Die Zahl der Suizide war ein Politikum

Die Selbstmordrate war in der DDR anderthalb mal höher als in der Bundesrepublik. Das lässt sich aber wohl nicht allein auf die Lebensumstände zurückführen.

Christiane BadenbergVon Christiane Badenberg Veröffentlicht:

Nach der Wiedervereinigung ist die Zahl der Selbstmorde im Gebiet der ehemaligen DDR deutlich gesunken. Besonders gut nachweisen lässt sich das anhand der "Magdeburger Suizidstudie" des Psychiaters und Psychotherapeuten Dr. Axel Genz.

Wieso es in der DDR erheblich mehr Selbsttötungen gab als im Westen, dafür gibt es verschiedene Erklärungsansätze. Die höhere Suizidrate kann allerdings nicht allein auf die Lebensumstände in der Diktatur zurückgeführt werden. Das zeigen Untersuchungen des Leipziger Historikers Dr. Udo Grashoff.

Genz, Oberarzt der Universitätsklinik für Psychiatrie, Psychotherapie und Psychosomatische Medizin in Magdeburg, hat aus mehr als 33 000 Magdeburger Totenscheinen alle Selbstmorde herausgefiltert. Dabei wertete er zwei Zeiträume aus.

Einmal die Jahre 1985 bis 1989 sowie 1999 bis 2004. Insgesamt hatten sich in diesen Jahren 676 Magdeburger das Leben genommen. Mehr als 400 vor der Wende, über 200 danach. Die Zahl der Suizide war also um etwa 50 Prozent gesunken.

Bei seinen Recherchen hat Genz am meisten erstaunt, dass vor allem bei über 65-Jährigen die Suizidrate nach 1990 deutlich gesunken ist. Nahmen sich im Untersuchungszeitraum vor der Wende 83 Männer und 80 Frauen das Leben, waren es nach der Wende nur noch 11 Männer und 13 Frauen.

Genz geht davon aus, dass sich für Menschen dieser Altersgruppe das soziale Umfeld deutlich verbessert hat. Sie könnten reisen, sich in Vereinen treffen oder ihren Hobbys nachgehen. Zudem würden Großeltern häufig für die Betreuung der Enkelkinder benötigt. Das verleihe das Gefühl, gebraucht zu werden.

Verbessert habe sich auch die Betreuung in Pflegeheimen, in denen die Patienten sich früher häufig selbst überlassen worden seien. In der Psychiatrie habe sich nach der Wende viel getan: So praktizierten 1990 in Magdeburg lediglich fünf Psychotherapeuten, heute sind es 70.

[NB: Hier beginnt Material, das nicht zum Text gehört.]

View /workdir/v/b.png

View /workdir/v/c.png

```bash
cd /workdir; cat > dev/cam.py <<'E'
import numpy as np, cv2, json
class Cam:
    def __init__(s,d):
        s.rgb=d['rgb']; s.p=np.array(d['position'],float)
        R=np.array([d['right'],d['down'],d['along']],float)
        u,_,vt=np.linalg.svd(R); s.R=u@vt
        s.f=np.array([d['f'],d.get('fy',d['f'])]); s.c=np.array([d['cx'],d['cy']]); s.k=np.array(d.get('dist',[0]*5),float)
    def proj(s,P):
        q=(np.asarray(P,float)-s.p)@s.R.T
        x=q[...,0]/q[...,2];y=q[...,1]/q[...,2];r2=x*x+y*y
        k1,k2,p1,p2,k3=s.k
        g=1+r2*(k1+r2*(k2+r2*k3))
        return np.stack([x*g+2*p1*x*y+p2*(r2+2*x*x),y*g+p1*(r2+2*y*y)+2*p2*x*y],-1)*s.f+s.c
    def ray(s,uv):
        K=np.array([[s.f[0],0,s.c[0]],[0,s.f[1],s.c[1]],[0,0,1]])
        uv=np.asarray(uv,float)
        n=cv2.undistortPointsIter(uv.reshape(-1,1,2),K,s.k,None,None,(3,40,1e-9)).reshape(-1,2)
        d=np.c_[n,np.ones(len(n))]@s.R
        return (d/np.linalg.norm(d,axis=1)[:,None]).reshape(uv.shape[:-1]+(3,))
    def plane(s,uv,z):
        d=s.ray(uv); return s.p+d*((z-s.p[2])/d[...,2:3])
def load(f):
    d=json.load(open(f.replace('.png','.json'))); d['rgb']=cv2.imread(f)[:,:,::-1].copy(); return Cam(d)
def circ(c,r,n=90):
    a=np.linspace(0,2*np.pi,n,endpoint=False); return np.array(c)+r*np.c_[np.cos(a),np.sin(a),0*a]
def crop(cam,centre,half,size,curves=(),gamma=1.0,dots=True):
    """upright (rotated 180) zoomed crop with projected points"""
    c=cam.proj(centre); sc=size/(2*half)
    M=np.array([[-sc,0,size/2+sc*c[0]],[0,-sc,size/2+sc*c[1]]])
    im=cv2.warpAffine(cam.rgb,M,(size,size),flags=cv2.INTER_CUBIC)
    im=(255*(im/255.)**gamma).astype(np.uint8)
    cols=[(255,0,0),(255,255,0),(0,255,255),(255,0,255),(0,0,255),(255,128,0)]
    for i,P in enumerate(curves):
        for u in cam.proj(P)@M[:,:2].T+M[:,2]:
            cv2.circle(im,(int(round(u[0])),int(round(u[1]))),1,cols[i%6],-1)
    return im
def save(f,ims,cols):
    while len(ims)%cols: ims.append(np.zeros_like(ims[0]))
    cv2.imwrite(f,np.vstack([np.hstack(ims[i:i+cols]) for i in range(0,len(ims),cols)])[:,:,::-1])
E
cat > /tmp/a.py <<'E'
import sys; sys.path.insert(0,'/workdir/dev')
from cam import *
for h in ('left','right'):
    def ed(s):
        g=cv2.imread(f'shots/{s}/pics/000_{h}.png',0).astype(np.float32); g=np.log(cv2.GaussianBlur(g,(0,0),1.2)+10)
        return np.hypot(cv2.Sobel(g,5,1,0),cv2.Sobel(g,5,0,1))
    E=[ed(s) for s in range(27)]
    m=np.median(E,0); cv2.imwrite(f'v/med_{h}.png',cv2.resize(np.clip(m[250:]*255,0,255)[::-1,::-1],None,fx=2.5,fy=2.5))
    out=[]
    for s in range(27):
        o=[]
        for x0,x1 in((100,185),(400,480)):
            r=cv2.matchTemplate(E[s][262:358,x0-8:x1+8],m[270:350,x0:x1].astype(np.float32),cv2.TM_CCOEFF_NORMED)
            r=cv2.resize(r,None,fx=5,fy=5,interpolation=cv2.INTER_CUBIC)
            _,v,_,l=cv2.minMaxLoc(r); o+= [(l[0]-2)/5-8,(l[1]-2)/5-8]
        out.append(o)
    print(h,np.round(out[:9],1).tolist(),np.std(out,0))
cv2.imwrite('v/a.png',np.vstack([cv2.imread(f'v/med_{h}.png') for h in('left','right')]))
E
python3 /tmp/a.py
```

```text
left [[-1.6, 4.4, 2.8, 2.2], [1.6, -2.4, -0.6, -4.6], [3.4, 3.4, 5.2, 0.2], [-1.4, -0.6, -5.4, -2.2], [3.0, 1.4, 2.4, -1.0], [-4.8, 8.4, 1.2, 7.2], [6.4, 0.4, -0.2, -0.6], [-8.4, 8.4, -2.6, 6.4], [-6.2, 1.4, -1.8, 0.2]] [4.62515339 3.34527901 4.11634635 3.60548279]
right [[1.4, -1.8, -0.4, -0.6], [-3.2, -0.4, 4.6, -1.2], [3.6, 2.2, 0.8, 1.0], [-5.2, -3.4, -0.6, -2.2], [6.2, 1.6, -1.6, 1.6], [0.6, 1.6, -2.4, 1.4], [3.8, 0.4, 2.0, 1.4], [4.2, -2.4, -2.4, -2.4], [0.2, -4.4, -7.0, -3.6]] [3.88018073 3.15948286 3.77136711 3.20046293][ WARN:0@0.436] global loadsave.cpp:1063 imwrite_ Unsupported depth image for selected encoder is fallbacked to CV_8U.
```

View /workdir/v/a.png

Aber auch andere Faktoren haben laut Genz zum Rückgang der Suizidrate beigetragen. So sei es heute nicht mehr so leicht möglich, sich auf eher "sanftem Weg" das Leben zu nehmen. In der DDR hatte sich jede fünfte Selbstmörderin mit Gas vergiftet. Nachdem von Stadtgas auf Erdgas umgestellt wurde, ist Tod durch Gasvergiftung kaum noch möglich. Auch Suizid durch die Einnahme von Barbituraten ist nahezu ausgeschlossen, weil diese nicht mehr frei verfügbar sind.

Prinzipiell lag die Suizidrate in der DDR anderthalb mal höher als in Westdeutschland. Allerdings war ein Rückgang schon seit Beginn der 80er Jahre zu erkennen, wie der Leipziger Historiker Dr. Udo Grashoff 2006 in seiner Dissertation nachgewiesen hat. Die hohe Selbstmordrate ausschließlich auf die Lebensumstände in der Diktatur zurückzuführen hält er deshalb für nicht zulässig.

Zu berücksichtigen sei zudem, dass in Sachsen und Thüringen die Zahl der Suizide schon im 19. Jahrhundert deutlich über dem deutschlandweiten Durchschnitt gelegen hätte. Als Ursache sieht Grashoff die protestantische Tradition in dieser Region. In katholisch geprägten Landstrichen ist die Selbsttötungsrate niedriger, weil Suizid als Todsünde gilt.

Wie Genz weist auch Grashoff daraufhin, dass die Suizidraten bei alten Menschen sehr hoch waren. Die Hälfte aller Selbstmörder war bereits im Rentenalter, im Westen lag der Anteil dieser Altersgruppe dagegen bei 30 Prozent.

Die Suizidzahlen waren auch ein Politikum. Vor allem als sich zeigte, dass nach dem Bau der Mauer die Zahl der Selbstmorde um zehn Prozent gestiegen war. Die Selbsttötungen wurden zwar akribisch erfasst, aber die Zahlen unter Verschluss gehalten, da eine hohe Rate an Selbstmorden als Versagen des Sozialismus interpretiert wurde.